Cassava, Manihot esculenta is an important food crop grown and eaten in many areas of the tropics. In tropical Africa, it is used in the preparations of many foods. The young leaves of cassava are nutritious vegetables. It also has the potential to supply cheap raw materials for industrial uses and livestock production.
In Ghana, it is grown in all the agro-ecological zones but yields better in deep-loamy with good fertility and drainage. Even under harsh environmental conditions (low rainfall and low fertility) cassava will provide some food when other crops fail.
The two(2) acre cassava demonstration is part of Agrihome’s Ten-year development plan to demonstrate the cultivation of cassava under the no-till technology.
ACTIVITIES CARRIED OUT
We adopted No-till technology under Conservation Agriculture. We cleared the land and left the vegetation residue on the field. This has several benefits to the soil and plants.

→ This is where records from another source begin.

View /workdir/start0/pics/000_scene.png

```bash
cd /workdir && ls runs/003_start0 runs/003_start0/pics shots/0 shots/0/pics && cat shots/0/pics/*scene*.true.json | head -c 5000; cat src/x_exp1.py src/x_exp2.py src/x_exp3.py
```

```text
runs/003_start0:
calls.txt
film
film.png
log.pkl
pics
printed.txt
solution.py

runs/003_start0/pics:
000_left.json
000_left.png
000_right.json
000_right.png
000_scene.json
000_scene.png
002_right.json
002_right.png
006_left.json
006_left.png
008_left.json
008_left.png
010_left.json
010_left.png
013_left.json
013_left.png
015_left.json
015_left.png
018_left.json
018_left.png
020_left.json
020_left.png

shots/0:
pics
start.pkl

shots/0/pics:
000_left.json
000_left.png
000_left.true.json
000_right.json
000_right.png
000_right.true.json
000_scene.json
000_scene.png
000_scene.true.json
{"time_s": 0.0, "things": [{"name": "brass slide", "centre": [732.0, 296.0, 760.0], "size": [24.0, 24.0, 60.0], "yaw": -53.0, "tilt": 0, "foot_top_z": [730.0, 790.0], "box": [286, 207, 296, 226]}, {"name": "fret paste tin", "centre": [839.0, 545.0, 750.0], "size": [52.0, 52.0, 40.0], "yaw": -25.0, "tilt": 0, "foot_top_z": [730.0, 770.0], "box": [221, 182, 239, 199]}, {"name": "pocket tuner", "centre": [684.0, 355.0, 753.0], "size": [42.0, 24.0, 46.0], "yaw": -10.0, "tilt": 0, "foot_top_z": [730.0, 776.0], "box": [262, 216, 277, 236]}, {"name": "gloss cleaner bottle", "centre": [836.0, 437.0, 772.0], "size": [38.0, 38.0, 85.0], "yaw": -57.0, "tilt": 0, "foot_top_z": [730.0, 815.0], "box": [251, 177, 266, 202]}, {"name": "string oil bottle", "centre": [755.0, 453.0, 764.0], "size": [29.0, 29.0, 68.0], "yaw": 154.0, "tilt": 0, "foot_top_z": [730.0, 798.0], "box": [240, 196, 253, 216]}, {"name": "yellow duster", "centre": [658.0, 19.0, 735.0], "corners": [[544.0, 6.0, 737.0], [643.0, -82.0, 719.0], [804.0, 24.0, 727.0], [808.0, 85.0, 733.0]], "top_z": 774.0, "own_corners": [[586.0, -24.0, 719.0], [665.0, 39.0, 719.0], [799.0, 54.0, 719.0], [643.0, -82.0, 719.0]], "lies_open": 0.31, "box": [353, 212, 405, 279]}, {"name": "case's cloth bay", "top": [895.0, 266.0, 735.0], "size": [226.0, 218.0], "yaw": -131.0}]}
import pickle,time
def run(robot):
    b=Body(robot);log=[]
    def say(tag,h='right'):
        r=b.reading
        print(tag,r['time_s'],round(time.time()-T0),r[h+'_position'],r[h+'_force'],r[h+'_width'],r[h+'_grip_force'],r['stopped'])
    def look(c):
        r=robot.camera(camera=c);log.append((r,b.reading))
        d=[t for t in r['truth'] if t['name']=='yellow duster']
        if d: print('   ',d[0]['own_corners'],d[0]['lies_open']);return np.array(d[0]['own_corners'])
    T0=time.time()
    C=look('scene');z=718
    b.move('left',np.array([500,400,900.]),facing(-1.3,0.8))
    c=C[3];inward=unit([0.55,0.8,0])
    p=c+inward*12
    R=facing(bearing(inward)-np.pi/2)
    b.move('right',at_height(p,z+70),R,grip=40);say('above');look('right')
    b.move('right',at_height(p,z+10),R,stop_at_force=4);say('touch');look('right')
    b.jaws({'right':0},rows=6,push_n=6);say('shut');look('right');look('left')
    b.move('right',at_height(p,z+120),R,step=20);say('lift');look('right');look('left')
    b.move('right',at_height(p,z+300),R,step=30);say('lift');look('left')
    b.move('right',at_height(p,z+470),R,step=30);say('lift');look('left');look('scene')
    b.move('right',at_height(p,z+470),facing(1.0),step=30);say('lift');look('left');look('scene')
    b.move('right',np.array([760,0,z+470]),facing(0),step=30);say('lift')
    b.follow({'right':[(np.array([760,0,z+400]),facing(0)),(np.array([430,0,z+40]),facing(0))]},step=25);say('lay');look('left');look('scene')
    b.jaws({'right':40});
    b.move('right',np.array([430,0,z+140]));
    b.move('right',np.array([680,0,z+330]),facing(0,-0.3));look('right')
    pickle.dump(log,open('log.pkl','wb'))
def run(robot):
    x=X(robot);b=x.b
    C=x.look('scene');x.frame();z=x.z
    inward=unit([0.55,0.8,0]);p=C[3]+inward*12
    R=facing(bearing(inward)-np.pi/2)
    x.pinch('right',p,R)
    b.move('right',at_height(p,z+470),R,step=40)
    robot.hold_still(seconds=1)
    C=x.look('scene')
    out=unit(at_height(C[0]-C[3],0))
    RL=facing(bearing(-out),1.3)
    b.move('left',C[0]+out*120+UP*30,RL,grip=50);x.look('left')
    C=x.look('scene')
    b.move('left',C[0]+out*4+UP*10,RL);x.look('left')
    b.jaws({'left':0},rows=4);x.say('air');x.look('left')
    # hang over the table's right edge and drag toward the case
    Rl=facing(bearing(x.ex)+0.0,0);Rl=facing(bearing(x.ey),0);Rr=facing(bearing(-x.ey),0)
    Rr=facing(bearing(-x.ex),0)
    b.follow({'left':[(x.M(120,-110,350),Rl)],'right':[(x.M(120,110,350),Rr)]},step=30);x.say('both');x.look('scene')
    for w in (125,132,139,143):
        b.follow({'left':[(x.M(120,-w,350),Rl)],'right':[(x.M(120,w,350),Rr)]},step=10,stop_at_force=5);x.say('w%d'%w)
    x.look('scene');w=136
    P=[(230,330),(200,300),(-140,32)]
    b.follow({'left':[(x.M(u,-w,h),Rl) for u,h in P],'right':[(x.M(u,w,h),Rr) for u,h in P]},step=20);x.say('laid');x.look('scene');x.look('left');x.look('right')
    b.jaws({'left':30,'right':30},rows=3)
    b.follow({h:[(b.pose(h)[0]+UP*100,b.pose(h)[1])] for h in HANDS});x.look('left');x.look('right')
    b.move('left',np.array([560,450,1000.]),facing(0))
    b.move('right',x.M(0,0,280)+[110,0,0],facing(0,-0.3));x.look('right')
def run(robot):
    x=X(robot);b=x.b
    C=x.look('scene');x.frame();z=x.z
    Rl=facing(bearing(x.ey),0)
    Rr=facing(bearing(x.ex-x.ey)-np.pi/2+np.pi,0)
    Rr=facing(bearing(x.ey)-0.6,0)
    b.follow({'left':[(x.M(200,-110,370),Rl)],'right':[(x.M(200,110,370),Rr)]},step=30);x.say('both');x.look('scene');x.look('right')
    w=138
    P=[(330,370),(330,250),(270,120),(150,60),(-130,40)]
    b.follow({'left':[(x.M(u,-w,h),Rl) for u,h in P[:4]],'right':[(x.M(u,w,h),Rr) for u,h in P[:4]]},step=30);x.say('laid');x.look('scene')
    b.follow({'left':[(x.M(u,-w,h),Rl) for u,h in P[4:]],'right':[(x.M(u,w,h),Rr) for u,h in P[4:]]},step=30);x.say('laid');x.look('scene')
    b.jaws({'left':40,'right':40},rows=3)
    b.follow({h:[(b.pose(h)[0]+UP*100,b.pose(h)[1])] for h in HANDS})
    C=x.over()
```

Field after clearing, applying the no-till technology
The quality of planting materials is very vital to good cassava farm establishment, so we selected disease free and healthy planting materials and planted by September 25th, 2015. The cuttings were 20-25cm long. Planting was done by September 25th, 2015 at a planting distance of 1m×1m. The variety planted was Bankyehemaa.
We carried out first weeding on the 24th and 25th November 2015. Due to the low incidence of rainfall, we left the grass (as shown in the picture above) until a couple of weeks after sprouting to help conserve moisture. We then slashed the grass to reduce competition with the cassava and also serve as mulch.
Field at first weed control after planting.
Field was ready for 2nd weed control in the 6th month after planting. The cassava looked very healthy. During this stage, the cassava had quite some amount of rains and was very important to reduce competition with weeds as much as possible.
Field at 32 weeks after sprouting. The field withstood the dry spell between the October 2015 and March 2016. Notably, the application of no-till, under conservation agriculture on the cassava demonstration field helped in moisture conservation making the the cassava thrive throughout the dry period.
The field was harvested on 26 September, 2015 (1 year after planting). Yield was approximately 27.0 t/ha (10.8t/acre).
KEY OBSERVATIONS DURING THE YEAR OF CULTIVATION
- No observed disease presence above soil level.
- Harvested roots showed not sign of disease.
- Presence of mulch cover from cleared vegetation.